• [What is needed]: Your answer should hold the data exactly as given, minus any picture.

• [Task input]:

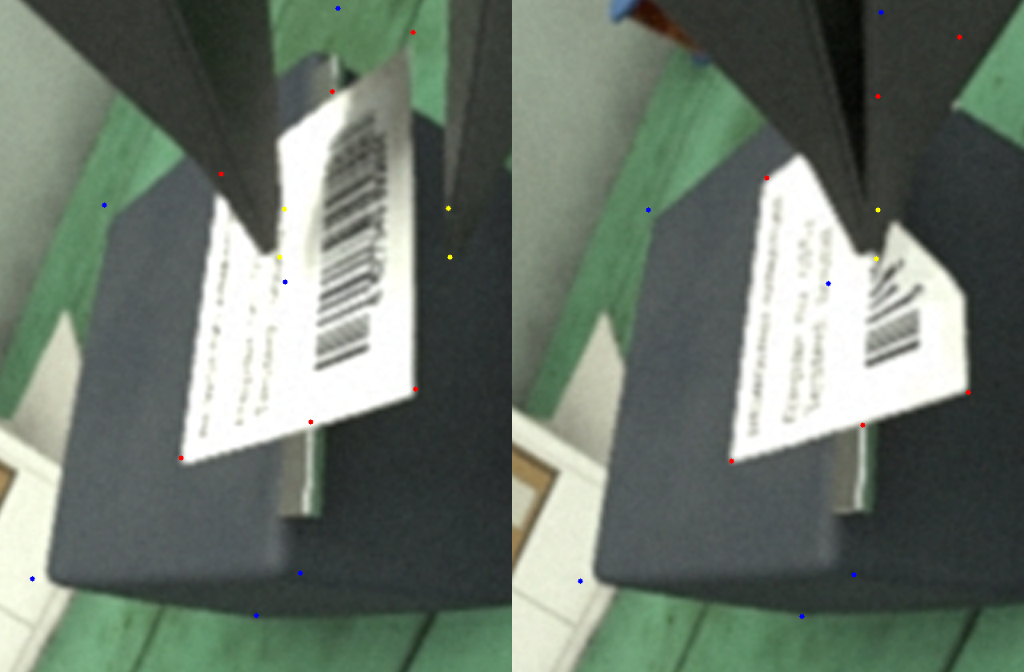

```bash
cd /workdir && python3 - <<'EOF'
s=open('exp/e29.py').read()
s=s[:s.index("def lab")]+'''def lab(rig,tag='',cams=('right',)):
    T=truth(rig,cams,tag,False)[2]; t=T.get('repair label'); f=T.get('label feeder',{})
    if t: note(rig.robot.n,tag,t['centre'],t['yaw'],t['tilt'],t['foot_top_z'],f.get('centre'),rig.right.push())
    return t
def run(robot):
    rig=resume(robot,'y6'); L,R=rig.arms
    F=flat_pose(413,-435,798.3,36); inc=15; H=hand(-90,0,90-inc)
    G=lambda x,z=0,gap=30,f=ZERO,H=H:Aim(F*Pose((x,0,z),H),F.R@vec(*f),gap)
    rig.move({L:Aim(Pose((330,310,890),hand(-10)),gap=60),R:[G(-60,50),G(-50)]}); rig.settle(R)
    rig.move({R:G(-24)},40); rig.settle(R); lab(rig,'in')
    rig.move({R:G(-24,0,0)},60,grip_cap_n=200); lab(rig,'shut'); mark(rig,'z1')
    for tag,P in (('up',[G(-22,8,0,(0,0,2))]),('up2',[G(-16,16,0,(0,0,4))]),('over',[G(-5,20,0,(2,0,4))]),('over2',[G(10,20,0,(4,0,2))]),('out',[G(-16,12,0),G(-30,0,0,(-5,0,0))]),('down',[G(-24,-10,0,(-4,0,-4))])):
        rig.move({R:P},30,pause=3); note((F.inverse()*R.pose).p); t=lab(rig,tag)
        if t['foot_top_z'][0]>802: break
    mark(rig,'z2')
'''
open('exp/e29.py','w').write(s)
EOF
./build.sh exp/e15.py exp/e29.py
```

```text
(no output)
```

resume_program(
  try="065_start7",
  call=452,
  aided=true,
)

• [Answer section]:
```bash
cd /workdir && python3 - <<'EOF'
s=open('exp/e29.py').read()
s=s[:s.index("def lab")]+'''def lab(rig,tag='',cams=('right',)):
    T=truth(rig,cams,tag,False)[2]; t=T.get('repair label'); f=T.get('label feeder',{})
    if t: note(rig.robot.n,tag,t['centre'],t['yaw'],t['tilt'],t['foot_top_z'],f.get('centre'),rig.right.push())
    return t
def run(robot):
    rig=resume(robot,'y6'); L,R=rig.arms
    F=flat_pose(413,-435,798.3,36); inc=15; H=hand(-90,0,90-inc)
    G=lambda x,z=0,gap=30,f=ZERO,H=H:Aim(F*Pose((x,0,z),H),F.R@vec(*f),gap)
    rig.move({L:Aim(Pose((330,310,890),hand(-10)),gap=60),R:[G(-60,50),G(-50)]}); rig.settle(R)
    rig.move({R:G(-24)},40); rig.settle(R); lab(rig,'in')
    rig.move({R:G(-24,0,0)},60,grip_cap_n=200); lab(rig,'shut'); mark(rig,'z1')
    for tag,P in (('up',[G(-22,8,0,(0,0,2))]),('up2',[G(-16,16,0,(0,0,4))]),('over',[G(-5,20,0,(2,0,4))]),('over2',[G(10,20,0,(4,0,2))]),('out',[G(-16,12,0),G(-30,0,0,(-5,0,0))]),('down',[G(-24,-10,0,(-4,0,-4))])):
        rig.move({R:P},30,pause=3); note((F.inverse()*R.pose).p); t=lab(rig,tag)
        if t['foot_top_z'][0]>802: break
    mark(rig,'z2')
'''
open('exp/e29.py','w').write(s)
EOF
./build.sh exp/e15.py exp/e29.py
```

```text
(no output)
```

resume_program(
  try="065_start7",
  call=452,
  aided=true,
)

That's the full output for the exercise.